Новаторская по форме опера Рихарда Штрауса по мотивам пьесы Оскара Уайльда с первой своей постановки в 1905 году окружена ореолом скандала и эпатажа. В основу «Саломеи» положен евангельский сюжет об усекновении главы Иоанна Предтечи. Только акценты великий денди, эстет и провокатор расставил весьма специфически: в центре действия оказывается не сам Иоанн (чтобы пьеса-таки появилась на подмостках, автору пришлось изменить его имя на Иоканаана), а Саломея, падчерица царя Ирода. Царевну неудержимо влечет к заключенному в темницу пророку, который в ответ лишь проклинает ее. Тогда она припоминает Ироду обещание выполнить любой ее каприз в обмен на танец, в качестве гонорара за выступление она требует отрубленную голову Иоканаана на блюде и после гневного монолога целует мертвые губы, которые больше не могут ее проклинать.
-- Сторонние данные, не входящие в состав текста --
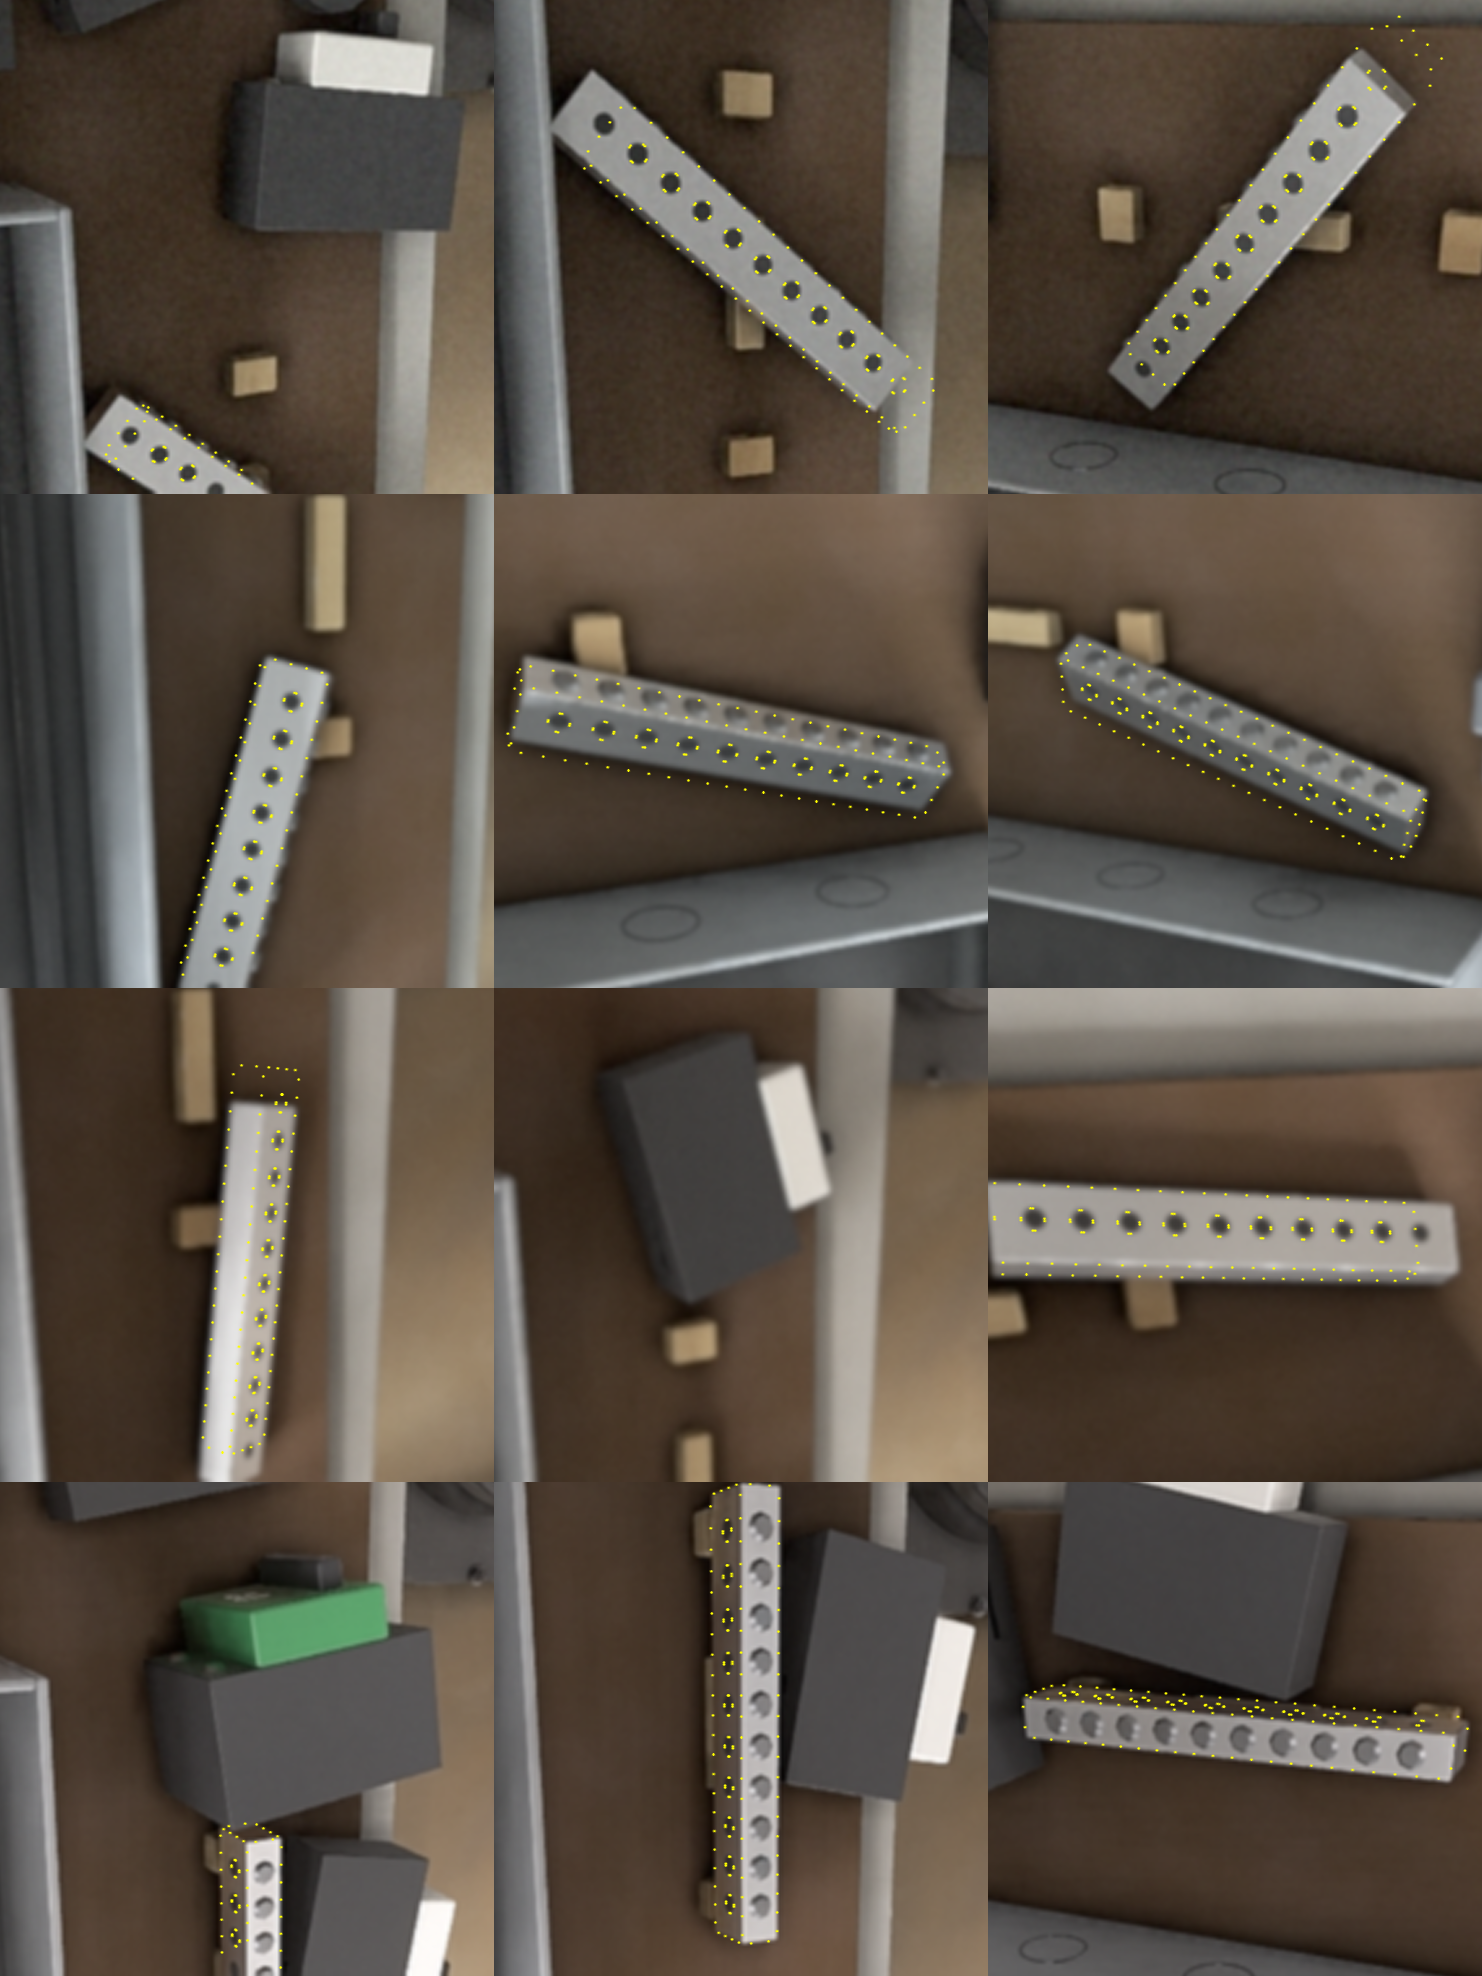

На британской карикатуре из Evening Standart 1910 года была изображена танцовщица в легкой накидке, пляшущая вокруг пирога: «Цензор запретил показывать на сцене голову Иоанна Крестителя, поэтому Мадам Акт танцевала вокруг сливового пудинга»
Пьеса была шокирующей — в Англии ее постановки были запрещены почти на 40 лет. Российскую премьеру в 1908 году отменили: генеральную репетицию спектакля Николая Евреинова сорвал крайне правый депутат Госдумы Владимир Пуришкевич. Сейчас его помнят в первую очередь как убийцу Распутина, а в глазах современников это был не лишенный артистизма скандалист с черносотенными взглядами, вроде Виталия Милонова. Не вынеся сцены танца семи покрывал, Пуришкевич вскочил и принялся возмущаться — доколе, дескать, смотреть нам на эту мерзость, — добавив пару слов про масонский заговор. Однако в Германии пьеса шла на нескольких сценах. К моменту, когда Штраус увидел «Саломею» в Берлине, он уже прочитал пьесу, а увидев на сцене, — взялся за написание музыкальной драмы (ее ждала та же слава: скажем, императорские цензоры запретили Густаву Малеру постановку в Венской придворной опере). Композитор не заказывал специального либретто, использовал текст Уайльда: получилось очень литературное произведение, где текст ничуть не менее важен, чем музыка. Уайльдовская литература сама по себе совершенно оперная, «Саломея» была драмой для пения, и Штраус нашел для нее идеальное музыкальное воплощение.
Немного нервно
Идеальное в этом случае — не значит наиболее мелодичное. Наоборот: эта музыка под стать пьесе — скандальная, пестрая, неудобная. Диссонансы, хроматическая гармония, арии, больше похожие на протяжную, эмоциональную речь, нервическую, слишком акцентированную. Штраус добавил к уайльдовской пьесе недостающие элементы, и она превратилась в абсолютное воплощение авангарда. Густав Малер назвал ее величайшим произведением своей эпохи, критики-современники сравнивали «Саломею» с вагнеровскими произведениями — например, Эрнст Дечи назвал оперу Штрауса «самым сатанинским и художественным из всего, что случалось на немецкой сцене». Уже тогда было очевидно: это не Вагнер и не Малер, не романтизм и не музыкальный театр. Штраус раздвинул границы драмы и музыки, сюжета и повествования, слова и мелодии. «Саломея» была своеобразным фальстартом XX века — она как кинематографический трейлер показала, как будет жить громкое искусство в новые времена: его будут встречать шиканьем, зрители будут падать в обморок, а газетчики придумывать хлесткие заголовки.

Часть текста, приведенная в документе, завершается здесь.